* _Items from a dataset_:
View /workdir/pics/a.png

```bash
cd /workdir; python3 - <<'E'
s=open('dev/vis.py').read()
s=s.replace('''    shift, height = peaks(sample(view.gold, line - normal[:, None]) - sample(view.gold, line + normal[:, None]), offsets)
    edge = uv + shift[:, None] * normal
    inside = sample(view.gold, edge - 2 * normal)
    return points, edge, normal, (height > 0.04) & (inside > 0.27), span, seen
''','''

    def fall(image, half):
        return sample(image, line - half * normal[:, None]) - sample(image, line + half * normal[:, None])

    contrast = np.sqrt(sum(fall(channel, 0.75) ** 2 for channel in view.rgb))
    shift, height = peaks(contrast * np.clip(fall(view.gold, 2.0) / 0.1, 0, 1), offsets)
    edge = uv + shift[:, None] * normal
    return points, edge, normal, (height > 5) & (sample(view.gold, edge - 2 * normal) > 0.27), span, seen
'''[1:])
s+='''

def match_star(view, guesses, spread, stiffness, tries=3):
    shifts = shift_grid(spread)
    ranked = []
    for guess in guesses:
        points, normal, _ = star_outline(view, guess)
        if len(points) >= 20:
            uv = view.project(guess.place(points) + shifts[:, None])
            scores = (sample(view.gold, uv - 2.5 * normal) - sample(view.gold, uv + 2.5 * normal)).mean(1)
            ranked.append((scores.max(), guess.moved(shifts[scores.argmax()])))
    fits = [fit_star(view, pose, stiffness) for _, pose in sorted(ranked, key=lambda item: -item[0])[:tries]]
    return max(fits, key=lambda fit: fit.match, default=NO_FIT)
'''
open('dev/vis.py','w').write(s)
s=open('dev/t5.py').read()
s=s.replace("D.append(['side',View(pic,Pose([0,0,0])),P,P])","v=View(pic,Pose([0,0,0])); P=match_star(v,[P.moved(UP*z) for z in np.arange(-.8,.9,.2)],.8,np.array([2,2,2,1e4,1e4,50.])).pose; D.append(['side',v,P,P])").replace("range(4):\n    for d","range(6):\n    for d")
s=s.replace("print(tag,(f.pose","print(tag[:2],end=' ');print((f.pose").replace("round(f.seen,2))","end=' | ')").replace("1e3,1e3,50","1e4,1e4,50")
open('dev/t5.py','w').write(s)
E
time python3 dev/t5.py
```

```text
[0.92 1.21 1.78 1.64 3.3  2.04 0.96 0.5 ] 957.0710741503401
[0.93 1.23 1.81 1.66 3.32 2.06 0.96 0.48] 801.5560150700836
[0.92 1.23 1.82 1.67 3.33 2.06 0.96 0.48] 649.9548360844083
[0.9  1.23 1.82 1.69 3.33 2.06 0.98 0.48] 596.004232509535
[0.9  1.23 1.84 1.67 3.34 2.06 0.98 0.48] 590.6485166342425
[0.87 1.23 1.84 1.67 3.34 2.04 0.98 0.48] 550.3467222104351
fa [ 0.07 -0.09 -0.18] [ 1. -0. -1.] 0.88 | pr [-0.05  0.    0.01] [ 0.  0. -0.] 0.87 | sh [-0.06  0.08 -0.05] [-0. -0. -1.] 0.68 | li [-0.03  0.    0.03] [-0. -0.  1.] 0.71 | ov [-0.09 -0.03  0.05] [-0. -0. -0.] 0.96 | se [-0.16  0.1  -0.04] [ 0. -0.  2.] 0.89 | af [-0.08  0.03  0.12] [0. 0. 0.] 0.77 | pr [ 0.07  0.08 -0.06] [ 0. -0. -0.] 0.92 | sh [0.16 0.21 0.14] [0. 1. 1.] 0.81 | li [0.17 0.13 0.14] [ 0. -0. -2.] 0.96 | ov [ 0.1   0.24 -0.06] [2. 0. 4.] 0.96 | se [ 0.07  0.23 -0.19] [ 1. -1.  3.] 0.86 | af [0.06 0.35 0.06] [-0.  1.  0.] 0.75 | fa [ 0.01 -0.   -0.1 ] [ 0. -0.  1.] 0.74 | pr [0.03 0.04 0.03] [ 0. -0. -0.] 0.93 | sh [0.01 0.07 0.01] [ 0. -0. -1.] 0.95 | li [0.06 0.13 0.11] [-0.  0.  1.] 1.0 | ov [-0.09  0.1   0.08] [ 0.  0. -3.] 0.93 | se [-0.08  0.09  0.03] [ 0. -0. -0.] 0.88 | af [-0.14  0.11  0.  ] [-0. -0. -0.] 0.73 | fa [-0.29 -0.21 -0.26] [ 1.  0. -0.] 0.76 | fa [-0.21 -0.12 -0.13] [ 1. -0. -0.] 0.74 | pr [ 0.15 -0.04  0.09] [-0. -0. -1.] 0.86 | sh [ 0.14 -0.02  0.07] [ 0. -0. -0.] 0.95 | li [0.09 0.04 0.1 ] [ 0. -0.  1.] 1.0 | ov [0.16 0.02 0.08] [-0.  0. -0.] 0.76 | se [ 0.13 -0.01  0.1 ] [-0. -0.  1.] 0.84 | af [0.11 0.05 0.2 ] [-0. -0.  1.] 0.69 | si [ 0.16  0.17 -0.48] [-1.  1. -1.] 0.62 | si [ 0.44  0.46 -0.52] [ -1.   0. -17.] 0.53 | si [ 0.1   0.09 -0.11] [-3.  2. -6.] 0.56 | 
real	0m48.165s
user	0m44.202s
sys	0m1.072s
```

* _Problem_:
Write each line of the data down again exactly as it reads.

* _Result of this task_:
View /workdir/pics/a.png

```bash
cd /workdir; python3 - <<'E'
s=open('dev/vis.py').read()
s=s.replace('''    shift, height = peaks(sample(view.gold, line - normal[:, None]) - sample(view.gold, line + normal[:, None]), offsets)
    edge = uv + shift[:, None] * normal
    inside = sample(view.gold, edge - 2 * normal)
    return points, edge, normal, (height > 0.04) & (inside > 0.27), span, seen
''','''

    def fall(image, half):
        return sample(image, line - half * normal[:, None]) - sample(image, line + half * normal[:, None])

    contrast = np.sqrt(sum(fall(channel, 0.75) ** 2 for channel in view.rgb))
    shift, height = peaks(contrast * np.clip(fall(view.gold, 2.0) / 0.1, 0, 1), offsets)
    edge = uv + shift[:, None] * normal
    return points, edge, normal, (height > 5) & (sample(view.gold, edge - 2 * normal) > 0.27), span, seen
'''[1:])
s+='''

def match_star(view, guesses, spread, stiffness, tries=3):
    shifts = shift_grid(spread)
    ranked = []
    for guess in guesses:
        points, normal, _ = star_outline(view, guess)
        if len(points) >= 20:
            uv = view.project(guess.place(points) + shifts[:, None])
            scores = (sample(view.gold, uv - 2.5 * normal) - sample(view.gold, uv + 2.5 * normal)).mean(1)
            ranked.append((scores.max(), guess.moved(shifts[scores.argmax()])))
    fits = [fit_star(view, pose, stiffness) for _, pose in sorted(ranked, key=lambda item: -item[0])[:tries]]
    return max(fits, key=lambda fit: fit.match, default=NO_FIT)
'''
open('dev/vis.py','w').write(s)
s=open('dev/t5.py').read()
s=s.replace("D.append(['side',View(pic,Pose([0,0,0])),P,P])","v=View(pic,Pose([0,0,0])); P=match_star(v,[P.moved(UP*z) for z in np.arange(-.8,.9,.2)],.8,np.array([2,2,2,1e4,1e4,50.])).pose; D.append(['side',v,P,P])").replace("range(4):\n    for d","range(6):\n    for d")
s=s.replace("print(tag,(f.pose","print(tag[:2],end=' ');print((f.pose").replace("round(f.seen,2))","end=' | ')").replace("1e3,1e3,50","1e4,1e4,50")
open('dev/t5.py','w').write(s)
E
time python3 dev/t5.py
```

```text
[0.92 1.21 1.78 1.64 3.3  2.04 0.96 0.5 ] 957.0710741503401
[0.93 1.23 1.81 1.66 3.32 2.06 0.96 0.48] 801.5560150700836
[0.92 1.23 1.82 1.67 3.33 2.06 0.96 0.48] 649.9548360844083
[0.9  1.23 1.82 1.69 3.33 2.06 0.98 0.48] 596.004232509535
[0.9  1.23 1.84 1.67 3.34 2.06 0.98 0.48] 590.6485166342425
[0.87 1.23 1.84 1.67 3.34 2.04 0.98 0.48] 550.3467222104351
fa [ 0.07 -0.09 -0.18] [ 1. -0. -1.] 0.88 | pr [-0.05  0.    0.01] [ 0.  0. -0.] 0.87 | sh [-0.06  0.08 -0.05] [-0. -0. -1.] 0.68 | li [-0.03  0.    0.03] [-0. -0.  1.] 0.71 | ov [-0.09 -0.03  0.05] [-0. -0. -0.] 0.96 | se [-0.16  0.1  -0.04] [ 0. -0.  2.] 0.89 | af [-0.08  0.03  0.12] [0. 0. 0.] 0.77 | pr [ 0.07  0.08 -0.06] [ 0. -0. -0.] 0.92 | sh [0.16 0.21 0.14] [0. 1. 1.] 0.81 | li [0.17 0.13 0.14] [ 0. -0. -2.] 0.96 | ov [ 0.1   0.24 -0.06] [2. 0. 4.] 0.96 | se [ 0.07  0.23 -0.19] [ 1. -1.  3.] 0.86 | af [0.06 0.35 0.06] [-0.  1.  0.] 0.75 | fa [ 0.01 -0.   -0.1 ] [ 0. -0.  1.] 0.74 | pr [0.03 0.04 0.03] [ 0. -0. -0.] 0.93 | sh [0.01 0.07 0.01] [ 0. -0. -1.] 0.95 | li [0.06 0.13 0.11] [-0.  0.  1.] 1.0 | ov [-0.09  0.1   0.08] [ 0.  0. -3.] 0.93 | se [-0.08  0.09  0.03] [ 0. -0. -0.] 0.88 | af [-0.14  0.11  0.  ] [-0. -0. -0.] 0.73 | fa [-0.29 -0.21 -0.26] [ 1.  0. -0.] 0.76 | fa [-0.21 -0.12 -0.13] [ 1. -0. -0.] 0.74 | pr [ 0.15 -0.04  0.09] [-0. -0. -1.] 0.86 | sh [ 0.14 -0.02  0.07] [ 0. -0. -0.] 0.95 | li [0.09 0.04 0.1 ] [ 0. -0.  1.] 1.0 | ov [0.16 0.02 0.08] [-0.  0. -0.] 0.76 | se [ 0.13 -0.01  0.1 ] [-0. -0.  1.] 0.84 | af [0.11 0.05 0.2 ] [-0. -0.  1.] 0.69 | si [ 0.16  0.17 -0.48] [-1.  1. -1.] 0.62 | si [ 0.44  0.46 -0.52] [ -1.   0. -17.] 0.53 | si [ 0.1   0.09 -0.11] [-3.  2. -6.] 0.56 | 
real	0m48.165s
user	0m44.202s
sys	0m1.072s
```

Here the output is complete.